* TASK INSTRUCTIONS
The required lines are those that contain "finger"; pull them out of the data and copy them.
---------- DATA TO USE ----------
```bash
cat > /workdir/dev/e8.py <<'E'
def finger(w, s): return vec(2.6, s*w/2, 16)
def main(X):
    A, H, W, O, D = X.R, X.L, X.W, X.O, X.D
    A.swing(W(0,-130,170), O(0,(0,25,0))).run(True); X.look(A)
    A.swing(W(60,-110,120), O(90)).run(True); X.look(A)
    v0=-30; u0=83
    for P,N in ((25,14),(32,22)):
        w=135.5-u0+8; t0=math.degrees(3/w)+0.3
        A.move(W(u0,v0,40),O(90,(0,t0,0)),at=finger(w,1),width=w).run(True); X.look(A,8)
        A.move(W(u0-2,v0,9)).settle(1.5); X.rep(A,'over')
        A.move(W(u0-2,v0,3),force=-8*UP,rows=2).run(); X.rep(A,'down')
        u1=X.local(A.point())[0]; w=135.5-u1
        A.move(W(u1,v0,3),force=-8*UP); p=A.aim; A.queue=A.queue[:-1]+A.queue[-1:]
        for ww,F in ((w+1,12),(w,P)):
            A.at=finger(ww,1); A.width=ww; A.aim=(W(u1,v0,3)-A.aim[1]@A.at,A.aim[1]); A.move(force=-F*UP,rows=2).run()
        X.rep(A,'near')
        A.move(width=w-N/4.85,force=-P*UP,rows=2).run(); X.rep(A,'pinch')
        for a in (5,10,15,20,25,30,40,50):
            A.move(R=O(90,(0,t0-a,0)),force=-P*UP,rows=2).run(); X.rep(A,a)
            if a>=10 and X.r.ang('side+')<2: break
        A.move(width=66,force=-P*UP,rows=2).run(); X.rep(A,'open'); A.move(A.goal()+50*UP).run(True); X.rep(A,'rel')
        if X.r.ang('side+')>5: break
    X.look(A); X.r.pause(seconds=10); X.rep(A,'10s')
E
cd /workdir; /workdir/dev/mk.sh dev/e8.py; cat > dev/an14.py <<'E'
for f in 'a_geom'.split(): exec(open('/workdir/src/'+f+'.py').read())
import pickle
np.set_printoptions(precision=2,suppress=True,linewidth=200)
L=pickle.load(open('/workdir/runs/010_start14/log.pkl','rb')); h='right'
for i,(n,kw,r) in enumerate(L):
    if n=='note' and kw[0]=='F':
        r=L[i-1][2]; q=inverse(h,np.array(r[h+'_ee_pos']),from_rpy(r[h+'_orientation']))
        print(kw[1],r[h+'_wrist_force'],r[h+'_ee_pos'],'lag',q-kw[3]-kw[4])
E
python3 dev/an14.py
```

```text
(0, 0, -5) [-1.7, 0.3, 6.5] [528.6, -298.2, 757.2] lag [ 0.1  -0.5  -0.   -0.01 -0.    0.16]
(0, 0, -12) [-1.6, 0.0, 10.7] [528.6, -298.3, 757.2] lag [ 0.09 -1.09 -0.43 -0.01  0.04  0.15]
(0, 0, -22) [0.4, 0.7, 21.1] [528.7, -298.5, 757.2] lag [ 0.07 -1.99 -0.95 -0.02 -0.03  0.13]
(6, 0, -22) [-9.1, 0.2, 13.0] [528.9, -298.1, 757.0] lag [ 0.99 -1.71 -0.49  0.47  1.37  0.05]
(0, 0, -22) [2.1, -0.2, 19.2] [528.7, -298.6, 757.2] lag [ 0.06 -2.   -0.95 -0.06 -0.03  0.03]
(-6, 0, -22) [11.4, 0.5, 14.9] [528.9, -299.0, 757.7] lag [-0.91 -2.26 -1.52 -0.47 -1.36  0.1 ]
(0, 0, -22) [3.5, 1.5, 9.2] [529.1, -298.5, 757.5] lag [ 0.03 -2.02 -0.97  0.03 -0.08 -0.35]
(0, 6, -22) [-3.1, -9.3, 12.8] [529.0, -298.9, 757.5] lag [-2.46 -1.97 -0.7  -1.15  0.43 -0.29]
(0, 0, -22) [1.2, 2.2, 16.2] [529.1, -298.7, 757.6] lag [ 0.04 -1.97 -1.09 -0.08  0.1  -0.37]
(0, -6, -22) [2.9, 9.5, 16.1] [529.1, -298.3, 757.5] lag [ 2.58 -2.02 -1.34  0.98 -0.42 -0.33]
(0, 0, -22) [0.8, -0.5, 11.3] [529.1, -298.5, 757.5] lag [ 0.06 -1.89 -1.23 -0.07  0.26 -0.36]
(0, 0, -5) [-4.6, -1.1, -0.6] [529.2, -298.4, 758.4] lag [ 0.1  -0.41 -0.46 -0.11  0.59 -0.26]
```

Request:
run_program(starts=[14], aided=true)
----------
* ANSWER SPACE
def finger(w, s): return vec(2.6, s*w/2, 16)
        A.move(W(u0,v0,40),O(90,(0,t0,0)),at=finger(w,1),width=w).run(True); X.look(A,8)
            A.at=finger(ww,1); A.width=ww; A.aim=(W(u1,v0,3)-A.aim[1]@A.at,A.aim[1]); A.move(force=-F*UP,rows=2).run()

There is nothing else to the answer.